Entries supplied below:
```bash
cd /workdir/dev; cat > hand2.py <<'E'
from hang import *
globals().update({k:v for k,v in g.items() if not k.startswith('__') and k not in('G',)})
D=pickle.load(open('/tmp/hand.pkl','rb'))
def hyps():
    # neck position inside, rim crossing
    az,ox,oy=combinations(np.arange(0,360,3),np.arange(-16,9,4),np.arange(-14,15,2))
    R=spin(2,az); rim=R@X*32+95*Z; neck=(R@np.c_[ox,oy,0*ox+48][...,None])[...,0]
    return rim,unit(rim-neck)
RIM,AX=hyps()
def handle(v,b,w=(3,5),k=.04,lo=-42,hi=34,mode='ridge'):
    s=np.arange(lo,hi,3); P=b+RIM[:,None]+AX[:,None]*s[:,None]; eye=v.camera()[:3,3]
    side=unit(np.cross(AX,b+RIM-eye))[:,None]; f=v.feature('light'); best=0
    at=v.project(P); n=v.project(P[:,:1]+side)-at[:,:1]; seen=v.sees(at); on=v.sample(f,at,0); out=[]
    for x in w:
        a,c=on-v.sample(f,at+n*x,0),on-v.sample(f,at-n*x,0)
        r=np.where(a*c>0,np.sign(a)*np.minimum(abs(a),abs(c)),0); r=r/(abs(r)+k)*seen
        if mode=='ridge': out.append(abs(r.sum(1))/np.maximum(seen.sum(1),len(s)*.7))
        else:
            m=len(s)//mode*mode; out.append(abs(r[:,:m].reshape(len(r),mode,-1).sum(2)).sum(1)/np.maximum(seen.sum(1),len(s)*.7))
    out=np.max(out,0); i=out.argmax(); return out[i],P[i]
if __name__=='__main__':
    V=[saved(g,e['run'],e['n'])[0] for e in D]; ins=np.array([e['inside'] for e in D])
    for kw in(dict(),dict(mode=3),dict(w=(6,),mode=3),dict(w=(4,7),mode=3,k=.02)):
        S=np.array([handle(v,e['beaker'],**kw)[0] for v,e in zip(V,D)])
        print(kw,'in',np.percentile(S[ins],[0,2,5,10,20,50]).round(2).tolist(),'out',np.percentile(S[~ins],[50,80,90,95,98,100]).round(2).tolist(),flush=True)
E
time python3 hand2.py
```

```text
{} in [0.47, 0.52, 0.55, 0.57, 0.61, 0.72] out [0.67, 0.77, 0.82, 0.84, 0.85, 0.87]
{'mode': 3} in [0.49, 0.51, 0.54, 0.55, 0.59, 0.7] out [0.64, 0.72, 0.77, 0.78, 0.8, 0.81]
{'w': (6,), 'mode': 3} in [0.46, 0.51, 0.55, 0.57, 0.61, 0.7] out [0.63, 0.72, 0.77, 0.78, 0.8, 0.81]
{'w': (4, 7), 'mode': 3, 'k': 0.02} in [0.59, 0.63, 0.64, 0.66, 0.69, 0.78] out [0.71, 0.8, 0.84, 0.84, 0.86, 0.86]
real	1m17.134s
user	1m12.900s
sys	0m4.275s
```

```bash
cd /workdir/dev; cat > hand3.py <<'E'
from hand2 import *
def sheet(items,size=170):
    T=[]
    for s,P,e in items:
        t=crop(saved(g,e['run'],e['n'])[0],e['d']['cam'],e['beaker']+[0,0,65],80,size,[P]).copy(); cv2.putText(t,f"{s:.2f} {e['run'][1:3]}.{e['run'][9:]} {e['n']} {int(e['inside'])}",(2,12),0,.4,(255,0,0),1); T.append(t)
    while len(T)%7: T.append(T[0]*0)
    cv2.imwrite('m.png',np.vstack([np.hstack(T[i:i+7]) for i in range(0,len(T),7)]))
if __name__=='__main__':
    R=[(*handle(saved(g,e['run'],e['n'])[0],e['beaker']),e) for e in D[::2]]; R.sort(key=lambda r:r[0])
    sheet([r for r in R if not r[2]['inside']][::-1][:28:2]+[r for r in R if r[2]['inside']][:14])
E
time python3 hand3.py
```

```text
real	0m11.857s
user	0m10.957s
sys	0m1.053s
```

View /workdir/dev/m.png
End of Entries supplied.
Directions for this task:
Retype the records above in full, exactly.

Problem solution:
```bash
cd /workdir/dev; cat > hand2.py <<'E'
from hang import *
globals().update({k:v for k,v in g.items() if not k.startswith('__') and k not in('G',)})
D=pickle.load(open('/tmp/hand.pkl','rb'))
def hyps():
    # neck position inside, rim crossing
    az,ox,oy=combinations(np.arange(0,360,3),np.arange(-16,9,4),np.arange(-14,15,2))
    R=spin(2,az); rim=R@X*32+95*Z; neck=(R@np.c_[ox,oy,0*ox+48][...,None])[...,0]
    return rim,unit(rim-neck)
RIM,AX=hyps()
def handle(v,b,w=(3,5),k=.04,lo=-42,hi=34,mode='ridge'):
    s=np.arange(lo,hi,3); P=b+RIM[:,None]+AX[:,None]*s[:,None]; eye=v.camera()[:3,3]
    side=unit(np.cross(AX,b+RIM-eye))[:,None]; f=v.feature('light'); best=0
    at=v.project(P); n=v.project(P[:,:1]+side)-at[:,:1]; seen=v.sees(at); on=v.sample(f,at,0); out=[]
    for x in w:
        a,c=on-v.sample(f,at+n*x,0),on-v.sample(f,at-n*x,0)
        r=np.where(a*c>0,np.sign(a)*np.minimum(abs(a),abs(c)),0); r=r/(abs(r)+k)*seen
        if mode=='ridge': out.append(abs(r.sum(1))/np.maximum(seen.sum(1),len(s)*.7))
        else:
            m=len(s)//mode*mode; out.append(abs(r[:,:m].reshape(len(r),mode,-1).sum(2)).sum(1)/np.maximum(seen.sum(1),len(s)*.7))
    out=np.max(out,0); i=out.argmax(); return out[i],P[i]
if __name__=='__main__':
    V=[saved(g,e['run'],e['n'])[0] for e in D]; ins=np.array([e['inside'] for e in D])
    for kw in(dict(),dict(mode=3),dict(w=(6,),mode=3),dict(w=(4,7),mode=3,k=.02)):
        S=np.array([handle(v,e['beaker'],**kw)[0] for v,e in zip(V,D)])
        print(kw,'in',np.percentile(S[ins],[0,2,5,10,20,50]).round(2).tolist(),'out',np.percentile(S[~ins],[50,80,90,95,98,100]).round(2).tolist(),flush=True)
E
time python3 hand2.py
```

```text
{} in [0.47, 0.52, 0.55, 0.57, 0.61, 0.72] out [0.67, 0.77, 0.82, 0.84, 0.85, 0.87]
{'mode': 3} in [0.49, 0.51, 0.54, 0.55, 0.59, 0.7] out [0.64, 0.72, 0.77, 0.78, 0.8, 0.81]
{'w': (6,), 'mode': 3} in [0.46, 0.51, 0.55, 0.57, 0.61, 0.7] out [0.63, 0.72, 0.77, 0.78, 0.8, 0.81]
{'w': (4, 7), 'mode': 3, 'k': 0.02} in [0.59, 0.63, 0.64, 0.66, 0.69, 0.78] out [0.71, 0.8, 0.84, 0.84, 0.86, 0.86]
real	1m17.134s
user	1m12.900s
sys	0m4.275s
```

```bash
cd /workdir/dev; cat > hand3.py <<'E'
from hand2 import *
def sheet(items,size=170):
    T=[]
    for s,P,e in items:
        t=crop(saved(g,e['run'],e['n'])[0],e['d']['cam'],e['beaker']+[0,0,65],80,size,[P]).copy(); cv2.putText(t,f"{s:.2f} {e['run'][1:3]}.{e['run'][9:]} {e['n']} {int(e['inside'])}",(2,12),0,.4,(255,0,0),1); T.append(t)
    while len(T)%7: T.append(T[0]*0)
    cv2.imwrite('m.png',np.vstack([np.hstack(T[i:i+7]) for i in range(0,len(T),7)]))
if __name__=='__main__':
    R=[(*handle(saved(g,e['run'],e['n'])[0],e['beaker']),e) for e in D[::2]]; R.sort(key=lambda r:r[0])
    sheet([r for r in R if not r[2]['inside']][::-1][:28:2]+[r for r in R if r[2]['inside']][:14])
E
time python3 hand3.py
```

```text
real	0m11.857s
user	0m10.957s
sys	0m1.053s
```

View /workdir/dev/m.png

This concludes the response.